A oposição tem um desempenho que costuma variar do sofrível para o oportunismo, ressalvadas as exceções. Há quem queira, para surfar na onda do desgaste do governo, promover um caminho que desvia as regras institucionais. São os que têm conseguido maior espaço na mídia. Outra grande parte, embora tenha maior prudência nesse aspecto, não consegue apresentar uma agenda para o país. As forças contrárias ao PT, também elas, lamentavelmente, estão enredadas em uma discussão limitada ao projeto de poder em curso ou em sua substituição.
Não bastasse tudo isso, o TSE (Tribunal Superior Eleitoral) acaba de aprovar a criação de mais dois partidos. Chegamos perto de 40 agremiações com direito a tempo de rádio e televisão, verba pública oriunda do fundo partidário e uma chance enorme de fazer negócios escusos por dentro das franquias democráticas. Admitamos que Marina Silva, com sua Rede Sustentabilidade, tenha legitimidade para a legenda. Mas não é razoável, mesmo no caso dela, que figuras independentes saiam a fundar siglas para chamar de suas. As leis políticas e eleitorais do Brasil precisam mudar urgentemente.
E na economia, continuamos nas mãos de Joaquim Levy.
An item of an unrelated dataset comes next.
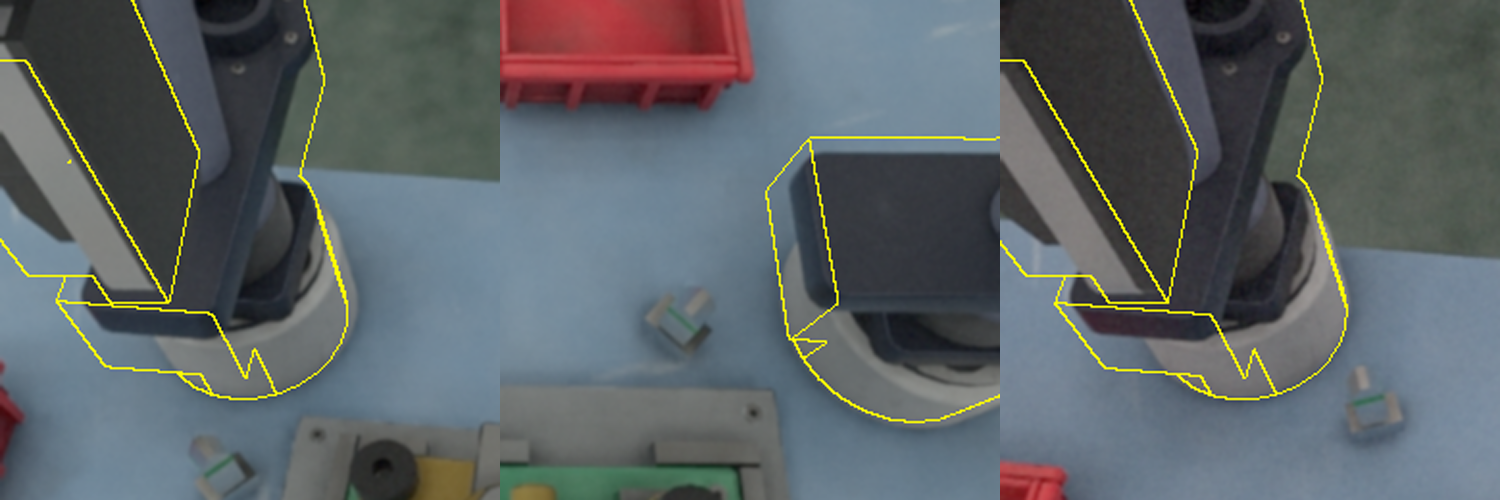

Isso não é tão ruim quanto alguns acham, mas o remédio a ser aplicado por ele deve ser bem dosado. Técnico respeitado, o atual ministro da Fazenda tem uma pauta definida. Está decidido a dar solvência ao país. Mas demonstra alguma dificuldade em perceber toda a complexidade do mercado. O setor produtivo não pode perder o oxigênio, pois precisa continuar gerando emprego e renda. Não se combate recessão com mais paralisia. Todavia, é sabido e consabido que o ajuste fiscal é condição para a manutenção da estabilidade. E Levy não pode ser atrapalhado nessa meta.
Ora, não há como sonhar desse jeito. Não há utopia que pare em pé. Não há otimismo que não se transforme em tolice. O quadro político que estamos vivendo conduz o Brasil para um cenário de dificuldades ainda maiores. As recentes mexidas ministeriais não darão a sustentabilidade que a presidente pretendera. Foi apenas um arremedo, anunciado como grande feito, mas sem envergadura para ir além de alguns meses. E não toca com profundidade no custeio e nos exorbitantes gastos do governo. São sacrifícios de perfumaria.
Queria crer em algo diferente, mas falsas expectativas não devem ser estimuladas. A realidade que vivemos, circunstancialmente, tem essas tintas que acabei de expor. É difícil saber onde tudo isso vai desembocar. Mas, se há algum fio de esperança, e sempre há, ele está no reclame consciente da própria sociedade. Por vias cívicas e democráticas, os brasileiros precisam exigir um novo rumo – novo nos métodos, nos valores, nas práticas, nos projetos. Só um ímpeto social, seguido de profundas reformas estruturais, recolocará o Brasil nos trilhos. E permitirá fazer surgir, então, um otimismo realista.